Tuesday, October 25, 2005

Derison Sciences

Looking through a list of majors in a very tiny font, I read "Decision Sciences" as "Derision Sciences," and had the following thoughts:

Intro to Mocking 101
Intro to Scoffing 102
398: Special Topics in Derision Sciences: The Point & Laugh
450: Sarcasm, Facetiousness, and Parody
531: Advanced Mocking
532: Advanced Scoffing
600: Comebacks

Wednesday, October 19, 2005

the iPod people, continued

(I haven't written the first part of this post - it's still a draft.)

Now that I have it, I like it. I'm in my own little world, where it doesn't really matter if everyone I pass looks away - now I can assume that they'd be polite if only I didn't have the earbuds shutting them out. And, unlike every other earbudded robot model walking around, I can still make eye contact and smile. I'm challenging social norms!

Seriously, my mood was looking bad this morning. Two trains had come by in the middle of the night (4:40 and about 6). And while they normally don't wake me up, both of these trains were going very slowly and honking their horns in short little bursts about every 10 feet. What the fuck, train. Way to not run over anyone and wake up every damn person in the town.

That, and I didn't have time (well, I thought) to get to the grocery store to buy the mozarella before work, and it was damn cold, and the dog wouldn't leave me the hell alone so that everywhere I stepped, there he was, howling with indignation and begging for something he's not going to get. I don't even know what, but I can tell you he's not getting it.

So, when at the bus stop at a time that would mean I could probably make it to work on time and in kind of an early-morning foul mood, "Heavy Metal Drummer" was the first song to play, with its nostagia and hope, and the pink sunrise and purple smears of clouds in the sky, and the crisp air and the new warm clothes, I felt better.

Wednesday, October 05, 2005

My Second Favorite Deadly Sin

They don't tell you this, but the sloth doubles as a mob boss. Whuzza whuzza whuzza.

chaka-zulu

The title of this article is a classic victim of laconicity.

(Update: Okay, they changed the headline to something not nearly as funny -- it used to be "Boat Flip Probers Mull Raps vs. Owners.")

Tuesday, October 04, 2005

Hey, I was just saying how bad your book was!

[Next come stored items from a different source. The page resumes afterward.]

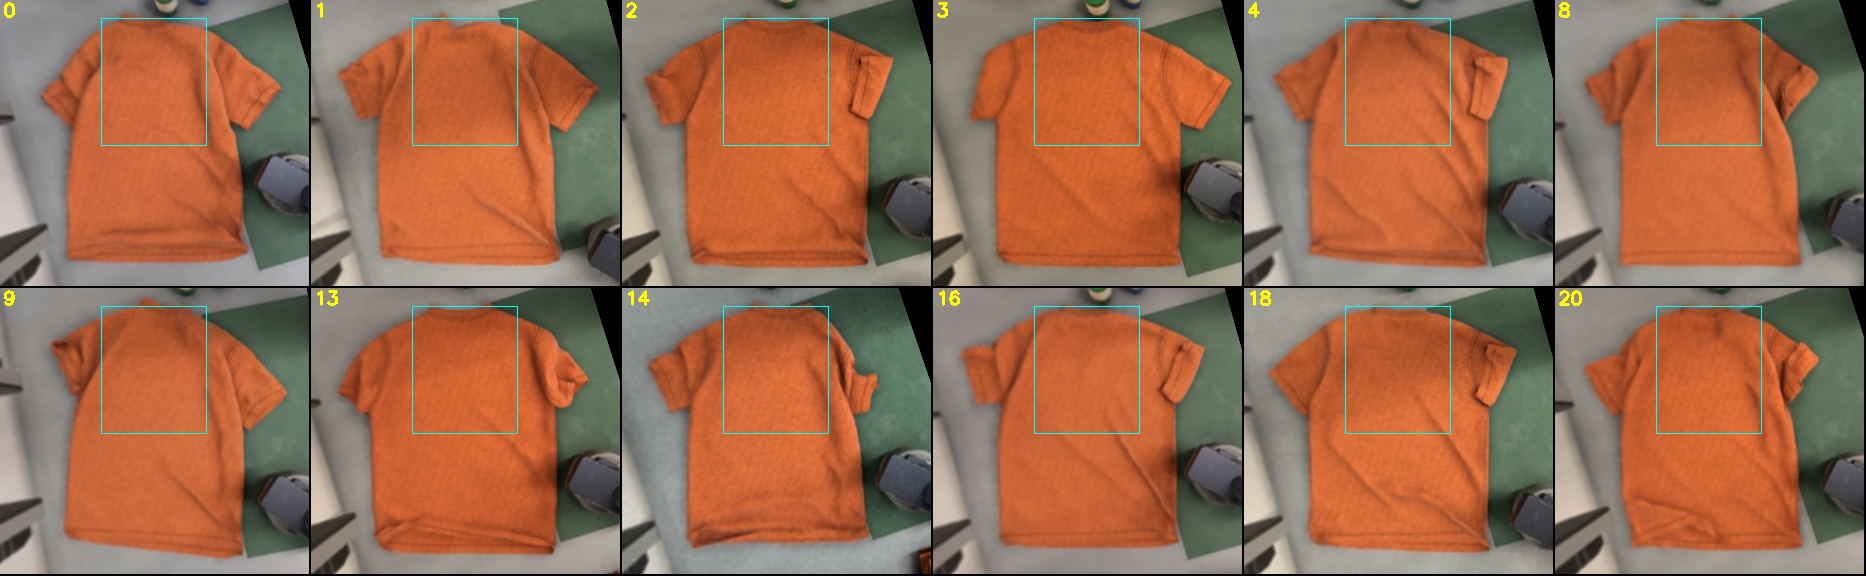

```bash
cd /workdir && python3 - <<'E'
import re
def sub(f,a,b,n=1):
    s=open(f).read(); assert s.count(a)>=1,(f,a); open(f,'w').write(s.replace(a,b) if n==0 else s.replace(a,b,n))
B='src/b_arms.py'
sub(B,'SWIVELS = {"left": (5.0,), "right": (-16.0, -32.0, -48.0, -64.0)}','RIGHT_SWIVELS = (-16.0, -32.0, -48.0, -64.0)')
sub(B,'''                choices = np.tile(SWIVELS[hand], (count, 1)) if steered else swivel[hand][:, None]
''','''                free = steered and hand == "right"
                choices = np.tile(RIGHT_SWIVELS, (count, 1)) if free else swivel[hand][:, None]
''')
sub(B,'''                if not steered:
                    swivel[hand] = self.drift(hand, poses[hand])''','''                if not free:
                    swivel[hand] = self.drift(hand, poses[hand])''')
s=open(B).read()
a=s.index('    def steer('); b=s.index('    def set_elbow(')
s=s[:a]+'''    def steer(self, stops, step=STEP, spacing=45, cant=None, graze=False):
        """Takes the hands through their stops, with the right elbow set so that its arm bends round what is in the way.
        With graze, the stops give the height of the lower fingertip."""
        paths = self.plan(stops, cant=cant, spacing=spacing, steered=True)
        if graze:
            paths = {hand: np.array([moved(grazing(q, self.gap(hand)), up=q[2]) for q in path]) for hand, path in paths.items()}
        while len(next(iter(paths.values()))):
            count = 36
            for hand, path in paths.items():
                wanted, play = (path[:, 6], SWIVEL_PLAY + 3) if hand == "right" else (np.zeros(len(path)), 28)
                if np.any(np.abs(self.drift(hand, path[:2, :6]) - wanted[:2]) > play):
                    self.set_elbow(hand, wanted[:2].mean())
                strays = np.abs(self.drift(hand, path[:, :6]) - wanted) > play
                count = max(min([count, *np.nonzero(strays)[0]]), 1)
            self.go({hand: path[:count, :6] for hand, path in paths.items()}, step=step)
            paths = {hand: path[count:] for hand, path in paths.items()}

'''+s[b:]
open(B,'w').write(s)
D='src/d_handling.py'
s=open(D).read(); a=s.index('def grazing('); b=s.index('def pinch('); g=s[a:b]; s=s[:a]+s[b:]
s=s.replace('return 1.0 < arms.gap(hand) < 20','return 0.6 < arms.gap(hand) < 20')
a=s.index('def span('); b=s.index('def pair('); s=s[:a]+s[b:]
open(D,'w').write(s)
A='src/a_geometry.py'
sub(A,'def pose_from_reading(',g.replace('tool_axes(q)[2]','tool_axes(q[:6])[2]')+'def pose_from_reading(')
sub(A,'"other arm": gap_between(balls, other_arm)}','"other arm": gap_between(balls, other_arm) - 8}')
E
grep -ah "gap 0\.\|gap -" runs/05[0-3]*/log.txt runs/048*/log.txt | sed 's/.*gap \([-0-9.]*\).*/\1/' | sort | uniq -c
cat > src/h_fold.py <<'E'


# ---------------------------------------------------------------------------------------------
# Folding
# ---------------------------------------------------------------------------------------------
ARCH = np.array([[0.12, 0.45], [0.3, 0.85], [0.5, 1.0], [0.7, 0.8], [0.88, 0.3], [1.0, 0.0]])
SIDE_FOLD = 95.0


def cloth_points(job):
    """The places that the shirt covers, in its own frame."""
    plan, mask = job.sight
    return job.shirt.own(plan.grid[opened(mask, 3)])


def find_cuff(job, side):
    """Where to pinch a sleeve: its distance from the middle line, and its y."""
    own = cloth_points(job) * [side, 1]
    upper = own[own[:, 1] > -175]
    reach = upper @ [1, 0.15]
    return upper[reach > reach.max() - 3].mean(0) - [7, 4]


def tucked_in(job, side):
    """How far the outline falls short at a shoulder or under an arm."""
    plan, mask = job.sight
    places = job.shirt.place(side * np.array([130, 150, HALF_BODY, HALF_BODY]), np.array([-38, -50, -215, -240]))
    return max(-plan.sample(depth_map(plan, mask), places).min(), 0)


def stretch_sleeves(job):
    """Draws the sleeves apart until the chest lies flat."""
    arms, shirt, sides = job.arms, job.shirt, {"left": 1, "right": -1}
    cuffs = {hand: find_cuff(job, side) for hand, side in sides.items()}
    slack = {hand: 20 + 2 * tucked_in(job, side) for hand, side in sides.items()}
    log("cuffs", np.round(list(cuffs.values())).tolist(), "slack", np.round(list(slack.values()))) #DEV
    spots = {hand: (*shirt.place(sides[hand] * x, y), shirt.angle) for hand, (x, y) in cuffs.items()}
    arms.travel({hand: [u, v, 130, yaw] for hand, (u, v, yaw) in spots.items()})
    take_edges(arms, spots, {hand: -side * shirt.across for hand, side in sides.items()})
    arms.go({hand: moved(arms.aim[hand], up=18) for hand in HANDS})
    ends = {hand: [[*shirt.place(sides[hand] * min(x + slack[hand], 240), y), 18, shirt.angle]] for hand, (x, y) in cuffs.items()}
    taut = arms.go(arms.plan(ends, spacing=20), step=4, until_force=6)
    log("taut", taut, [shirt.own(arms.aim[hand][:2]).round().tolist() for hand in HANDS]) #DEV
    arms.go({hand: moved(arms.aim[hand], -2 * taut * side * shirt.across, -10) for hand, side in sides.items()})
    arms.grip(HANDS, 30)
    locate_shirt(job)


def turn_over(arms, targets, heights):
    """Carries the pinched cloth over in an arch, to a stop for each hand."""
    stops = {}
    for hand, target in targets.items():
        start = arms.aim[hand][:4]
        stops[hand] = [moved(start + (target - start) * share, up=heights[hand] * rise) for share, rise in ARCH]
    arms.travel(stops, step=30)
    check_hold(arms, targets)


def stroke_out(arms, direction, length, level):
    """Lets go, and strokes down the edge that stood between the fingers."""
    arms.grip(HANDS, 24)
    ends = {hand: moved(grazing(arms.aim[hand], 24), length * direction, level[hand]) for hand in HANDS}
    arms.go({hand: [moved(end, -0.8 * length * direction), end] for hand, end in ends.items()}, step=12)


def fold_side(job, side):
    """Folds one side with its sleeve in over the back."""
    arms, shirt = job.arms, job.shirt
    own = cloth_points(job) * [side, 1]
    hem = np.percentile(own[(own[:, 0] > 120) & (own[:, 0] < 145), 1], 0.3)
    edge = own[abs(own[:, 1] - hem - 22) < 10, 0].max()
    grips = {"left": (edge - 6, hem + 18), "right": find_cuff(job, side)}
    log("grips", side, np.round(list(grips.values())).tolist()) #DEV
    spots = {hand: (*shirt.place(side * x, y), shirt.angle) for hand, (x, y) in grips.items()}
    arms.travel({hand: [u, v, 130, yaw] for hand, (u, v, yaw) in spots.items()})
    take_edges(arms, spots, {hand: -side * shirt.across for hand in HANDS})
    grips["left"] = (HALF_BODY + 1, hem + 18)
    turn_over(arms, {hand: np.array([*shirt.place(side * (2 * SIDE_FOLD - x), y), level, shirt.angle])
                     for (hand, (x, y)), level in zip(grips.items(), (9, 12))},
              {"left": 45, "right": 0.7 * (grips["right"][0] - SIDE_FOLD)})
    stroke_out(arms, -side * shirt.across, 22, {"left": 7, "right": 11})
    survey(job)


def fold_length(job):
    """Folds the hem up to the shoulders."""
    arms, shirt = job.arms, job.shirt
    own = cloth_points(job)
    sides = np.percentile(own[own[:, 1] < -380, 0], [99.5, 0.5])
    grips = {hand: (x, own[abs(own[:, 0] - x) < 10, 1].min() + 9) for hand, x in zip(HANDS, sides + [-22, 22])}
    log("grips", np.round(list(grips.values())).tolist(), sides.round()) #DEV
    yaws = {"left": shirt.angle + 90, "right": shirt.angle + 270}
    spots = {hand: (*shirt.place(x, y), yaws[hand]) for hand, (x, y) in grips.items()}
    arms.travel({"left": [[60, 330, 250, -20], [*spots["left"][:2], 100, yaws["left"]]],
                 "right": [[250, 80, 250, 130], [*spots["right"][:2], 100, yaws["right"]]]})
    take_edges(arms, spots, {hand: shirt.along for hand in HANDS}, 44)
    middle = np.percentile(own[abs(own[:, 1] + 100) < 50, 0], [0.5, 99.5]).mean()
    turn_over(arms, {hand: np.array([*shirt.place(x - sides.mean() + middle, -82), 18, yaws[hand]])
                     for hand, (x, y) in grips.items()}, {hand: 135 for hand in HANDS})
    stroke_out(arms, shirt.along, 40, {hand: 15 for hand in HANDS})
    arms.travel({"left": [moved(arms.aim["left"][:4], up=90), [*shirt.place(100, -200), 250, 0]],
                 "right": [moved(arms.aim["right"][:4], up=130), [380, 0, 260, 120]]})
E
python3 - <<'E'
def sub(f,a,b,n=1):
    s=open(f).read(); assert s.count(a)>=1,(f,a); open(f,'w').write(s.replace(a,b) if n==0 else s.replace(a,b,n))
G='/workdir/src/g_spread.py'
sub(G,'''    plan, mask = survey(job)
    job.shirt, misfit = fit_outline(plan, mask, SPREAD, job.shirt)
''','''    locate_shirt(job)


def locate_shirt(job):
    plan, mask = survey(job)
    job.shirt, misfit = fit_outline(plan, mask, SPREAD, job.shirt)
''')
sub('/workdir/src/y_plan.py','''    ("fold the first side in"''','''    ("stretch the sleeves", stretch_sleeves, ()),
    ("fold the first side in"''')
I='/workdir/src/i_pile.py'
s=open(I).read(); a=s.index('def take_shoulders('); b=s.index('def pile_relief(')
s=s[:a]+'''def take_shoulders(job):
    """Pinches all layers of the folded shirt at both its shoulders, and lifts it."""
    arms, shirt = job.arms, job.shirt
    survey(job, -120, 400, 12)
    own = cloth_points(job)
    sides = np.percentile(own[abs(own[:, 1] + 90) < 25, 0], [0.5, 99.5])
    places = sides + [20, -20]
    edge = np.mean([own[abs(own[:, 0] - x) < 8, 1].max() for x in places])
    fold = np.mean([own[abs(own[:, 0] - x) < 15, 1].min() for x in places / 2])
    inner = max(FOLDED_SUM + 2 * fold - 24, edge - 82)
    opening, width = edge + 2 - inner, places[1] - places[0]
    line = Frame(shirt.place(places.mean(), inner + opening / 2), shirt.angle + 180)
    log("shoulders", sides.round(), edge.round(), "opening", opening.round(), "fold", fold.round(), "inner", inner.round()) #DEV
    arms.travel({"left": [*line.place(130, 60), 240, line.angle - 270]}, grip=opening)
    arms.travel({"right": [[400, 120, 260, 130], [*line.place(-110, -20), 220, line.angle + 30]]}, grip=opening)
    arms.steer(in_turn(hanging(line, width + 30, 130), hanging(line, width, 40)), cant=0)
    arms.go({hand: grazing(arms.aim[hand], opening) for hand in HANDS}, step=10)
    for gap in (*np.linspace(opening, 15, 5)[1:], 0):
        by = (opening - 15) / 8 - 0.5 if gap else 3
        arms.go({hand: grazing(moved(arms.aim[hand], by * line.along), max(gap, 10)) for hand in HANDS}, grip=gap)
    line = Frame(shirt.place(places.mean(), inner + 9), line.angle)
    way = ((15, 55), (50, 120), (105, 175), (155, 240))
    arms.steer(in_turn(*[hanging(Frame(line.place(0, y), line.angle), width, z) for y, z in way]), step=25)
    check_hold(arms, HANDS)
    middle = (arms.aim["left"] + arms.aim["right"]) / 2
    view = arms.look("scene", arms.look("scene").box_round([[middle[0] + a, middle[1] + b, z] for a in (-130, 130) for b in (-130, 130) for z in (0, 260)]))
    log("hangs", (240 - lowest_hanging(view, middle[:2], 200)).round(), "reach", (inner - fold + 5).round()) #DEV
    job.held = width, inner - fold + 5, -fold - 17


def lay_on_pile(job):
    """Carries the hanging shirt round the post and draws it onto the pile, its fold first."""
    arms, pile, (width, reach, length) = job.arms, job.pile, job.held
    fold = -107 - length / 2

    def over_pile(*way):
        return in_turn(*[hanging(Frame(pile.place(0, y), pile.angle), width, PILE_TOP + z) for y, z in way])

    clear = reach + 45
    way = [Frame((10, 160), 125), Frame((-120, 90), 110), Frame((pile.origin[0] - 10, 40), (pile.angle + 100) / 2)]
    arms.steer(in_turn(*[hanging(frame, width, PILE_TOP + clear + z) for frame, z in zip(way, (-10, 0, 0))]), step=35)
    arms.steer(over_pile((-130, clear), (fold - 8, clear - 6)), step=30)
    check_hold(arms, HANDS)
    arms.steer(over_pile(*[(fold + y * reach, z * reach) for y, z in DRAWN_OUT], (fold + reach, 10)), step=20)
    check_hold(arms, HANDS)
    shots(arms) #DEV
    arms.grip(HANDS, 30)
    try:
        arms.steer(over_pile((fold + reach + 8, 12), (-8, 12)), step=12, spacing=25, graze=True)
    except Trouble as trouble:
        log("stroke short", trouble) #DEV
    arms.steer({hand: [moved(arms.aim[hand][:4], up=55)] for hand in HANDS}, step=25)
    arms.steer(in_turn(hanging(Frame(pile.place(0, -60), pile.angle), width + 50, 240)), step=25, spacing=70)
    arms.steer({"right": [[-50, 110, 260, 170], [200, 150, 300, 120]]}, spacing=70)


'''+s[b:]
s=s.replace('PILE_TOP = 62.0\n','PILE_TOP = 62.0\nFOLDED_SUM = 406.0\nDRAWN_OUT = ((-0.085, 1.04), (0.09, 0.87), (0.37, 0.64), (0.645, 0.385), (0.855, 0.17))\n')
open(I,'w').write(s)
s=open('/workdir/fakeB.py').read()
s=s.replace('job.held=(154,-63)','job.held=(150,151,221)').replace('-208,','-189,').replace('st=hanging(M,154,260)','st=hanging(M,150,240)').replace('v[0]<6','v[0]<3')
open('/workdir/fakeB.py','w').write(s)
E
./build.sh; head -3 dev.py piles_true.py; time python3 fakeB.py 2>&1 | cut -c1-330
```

Seriously, dude, I don't care how many genres you take part in inventing; to write a book intended to be damning of those crazy college kids that turns out to actually be nothing more than a soft-core porn novel, but with flatter characters and poor writing, and then turn around and do something like this (i.e. send a bunch of the very morons you were trying to make fun of on fucking Spring Break) completely blows any cred you'd ever accumulated (ever) straight to hell.

That's a Big Ten-Four

I love October.

Monday, October 03, 2005

Fall

I can't break the feeling that one of these days, walking around campus, I shall be beaned on the noggin with a walnut. Or an acorn. A walnut would be worse.